說完就看見他手腕一轉,沒有絲毫的猶豫,手裡就出現了一把匕首,猛然往下一刺,突然一隻手擋在了苗易眼前,還沒看清那隻手是誰的,他已經飛快地撈起樊樂,不見了。
我往一旁看去,就看見不遠處本應該躺著蘇美嫣的地方,已經空了,看來也被人給就走了。心裡有些鬱悶,不過這一次收穫也良多,不由地心裡也有些開心。只不過……我看著苗易若有所思的臉,突然有一種不太好地預感。
站起來的那一刻,我有一種已經過了一個世紀的疲憊感,我輕輕地摸了一下臉,在碰到的那一刻,猛然倒吸了一口冷氣,我稍微咧一下嘴,就疼得厲害。
剛才蘇美嫣的那一巴掌,可真不是蓋的啊,我默默地想:她打得可真狠啊。
我本來還想揉一下的,不過現在一碰就疼的話,我訕訕地放下了手,平靜地目視前方,只能催眠自己一點不疼了。
就在我自欺欺人的時候,突然從旁邊伸來了一隻手,那隻手抱著我,另外一隻手輕柔地拂著我的臉,擔憂地看著我,問:“疼嗎?”
我想了想,眼淚汪汪地苗易,點了點頭,指了指自己的嘴,雙手並用打了一個叉,看著他,他頓悟,心疼地看著我說:“你都疼的不能說話?嘖,下次打回來。”
說完這一句話,他慢慢俯身,靠近了我的那半邊臉,我正疑惑他想要幹什麼呢,突然我就感受到了臉上有種酥麻的感覺,我才突然意識到他給我吹氣。
我臉上的溫度已經升上來了,我連忙後退,錯愕地看著他,對著他搖了搖頭,他愣了一下,突然他笑了一下,我在他的瞳孔中,看到了滿臉通紅的自己,沉默著,果然下一秒就聽見苗易說:“就說你容易害羞嘛,還反駁我,你看你現在臉紅的,比蘋果還要紅。”
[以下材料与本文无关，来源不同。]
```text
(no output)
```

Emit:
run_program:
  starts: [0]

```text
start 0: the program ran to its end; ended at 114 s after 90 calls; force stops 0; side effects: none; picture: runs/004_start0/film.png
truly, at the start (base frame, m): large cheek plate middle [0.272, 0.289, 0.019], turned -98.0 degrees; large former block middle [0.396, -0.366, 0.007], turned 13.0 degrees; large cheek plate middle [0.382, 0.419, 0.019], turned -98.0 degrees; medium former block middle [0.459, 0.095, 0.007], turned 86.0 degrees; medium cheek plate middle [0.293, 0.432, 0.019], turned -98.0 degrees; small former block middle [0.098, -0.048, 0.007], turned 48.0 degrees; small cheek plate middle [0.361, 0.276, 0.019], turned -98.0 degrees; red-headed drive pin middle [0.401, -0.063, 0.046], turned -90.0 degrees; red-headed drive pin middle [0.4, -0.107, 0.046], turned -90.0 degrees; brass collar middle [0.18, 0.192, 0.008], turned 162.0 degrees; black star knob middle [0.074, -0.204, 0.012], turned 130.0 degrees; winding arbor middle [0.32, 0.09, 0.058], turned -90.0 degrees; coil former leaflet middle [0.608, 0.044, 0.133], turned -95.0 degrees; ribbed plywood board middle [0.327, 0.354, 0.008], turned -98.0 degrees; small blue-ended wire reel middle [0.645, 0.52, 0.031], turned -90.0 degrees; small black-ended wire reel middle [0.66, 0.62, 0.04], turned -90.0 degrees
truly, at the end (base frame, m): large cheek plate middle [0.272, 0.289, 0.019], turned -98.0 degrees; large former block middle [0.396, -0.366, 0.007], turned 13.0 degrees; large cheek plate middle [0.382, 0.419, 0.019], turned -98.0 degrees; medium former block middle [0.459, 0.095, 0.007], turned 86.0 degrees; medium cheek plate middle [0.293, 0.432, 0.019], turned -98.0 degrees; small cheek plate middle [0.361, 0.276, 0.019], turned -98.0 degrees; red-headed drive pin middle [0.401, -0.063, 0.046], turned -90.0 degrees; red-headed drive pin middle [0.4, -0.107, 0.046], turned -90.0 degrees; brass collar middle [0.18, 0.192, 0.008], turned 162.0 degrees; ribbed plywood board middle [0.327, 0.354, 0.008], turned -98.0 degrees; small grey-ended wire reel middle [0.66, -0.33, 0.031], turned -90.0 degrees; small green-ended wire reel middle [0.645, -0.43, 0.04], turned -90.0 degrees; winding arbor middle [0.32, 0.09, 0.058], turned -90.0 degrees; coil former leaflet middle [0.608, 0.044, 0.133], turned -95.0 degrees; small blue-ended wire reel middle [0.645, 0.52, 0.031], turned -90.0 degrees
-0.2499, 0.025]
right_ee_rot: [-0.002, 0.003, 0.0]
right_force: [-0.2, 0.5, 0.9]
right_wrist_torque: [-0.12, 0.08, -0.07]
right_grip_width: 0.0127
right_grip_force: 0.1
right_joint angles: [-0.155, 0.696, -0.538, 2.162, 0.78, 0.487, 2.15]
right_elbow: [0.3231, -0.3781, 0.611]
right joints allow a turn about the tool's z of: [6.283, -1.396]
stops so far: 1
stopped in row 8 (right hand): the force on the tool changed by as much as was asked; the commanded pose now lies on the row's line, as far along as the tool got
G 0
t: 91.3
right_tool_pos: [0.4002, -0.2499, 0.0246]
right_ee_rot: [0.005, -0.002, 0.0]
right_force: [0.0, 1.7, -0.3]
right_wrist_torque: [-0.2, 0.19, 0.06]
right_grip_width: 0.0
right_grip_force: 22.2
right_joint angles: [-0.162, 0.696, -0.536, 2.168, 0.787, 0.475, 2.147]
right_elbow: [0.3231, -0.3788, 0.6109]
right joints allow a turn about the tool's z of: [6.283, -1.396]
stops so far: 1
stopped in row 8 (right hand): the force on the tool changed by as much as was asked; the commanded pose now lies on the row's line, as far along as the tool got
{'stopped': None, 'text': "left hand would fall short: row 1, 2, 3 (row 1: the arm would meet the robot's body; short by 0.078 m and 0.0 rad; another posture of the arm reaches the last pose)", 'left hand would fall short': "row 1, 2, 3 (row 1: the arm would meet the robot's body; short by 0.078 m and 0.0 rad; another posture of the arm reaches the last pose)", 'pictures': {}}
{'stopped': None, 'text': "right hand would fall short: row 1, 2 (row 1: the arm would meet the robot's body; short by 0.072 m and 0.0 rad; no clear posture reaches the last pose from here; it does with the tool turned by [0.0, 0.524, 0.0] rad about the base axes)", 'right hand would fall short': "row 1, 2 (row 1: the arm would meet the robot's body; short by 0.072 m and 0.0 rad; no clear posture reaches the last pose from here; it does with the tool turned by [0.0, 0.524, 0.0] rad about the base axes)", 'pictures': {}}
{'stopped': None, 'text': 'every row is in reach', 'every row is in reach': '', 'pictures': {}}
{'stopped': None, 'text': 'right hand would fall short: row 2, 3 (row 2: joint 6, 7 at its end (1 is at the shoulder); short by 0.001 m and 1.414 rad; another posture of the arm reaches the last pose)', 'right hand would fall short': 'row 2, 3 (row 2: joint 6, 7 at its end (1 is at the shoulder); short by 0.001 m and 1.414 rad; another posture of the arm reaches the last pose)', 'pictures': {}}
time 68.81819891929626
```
我沒法說話,就只能這樣無聲地瞪著他,他完全沒有接收到我的“閉嘴”的資訊,繼續看著我,然後說:“你再這樣含情脈脈地看著我……”
我好奇地看著他,我看他下一句能翻出什麼浪來,誰知下一秒他就微笑著說:“我也不能把你怎麼樣,畢竟你是傷患嘛。”
我心裡鬆了口氣,覺得這幾天我終於能睡個好覺了,突然他湊到我耳朵邊上來了,低沉的聲音從耳邊傳來:“等你好了,可是要加倍還我的。”
我抖了一下,趕緊側開頭,不敢置信地看著他,忍不住伸手握成拳頭打了他一下。他輕笑了一下,給了我一個“別鬧”的眼神,然後抓著我的手,往一旁走去了。
突然我就在燒烤店門口看到了那個店員,此時他有些迷茫,他蹲在地上,我看向了他身後,他身後就只有一個空落落的店面,裡面沒有一個人。
他看到我們來了,趕緊站起來,朝我們鞠了一個躬,大聲說道:“謝謝,真的謝謝你們。”他的聲音有些哽咽了,眼裡是那樣的喜悅。
我拉了拉苗易的袖子,向他指了一下店面,又指了一下店員,然後期待地看著他,苗易平靜地看著我,轉頭看向了店員,問:“你以後有什麼打算?”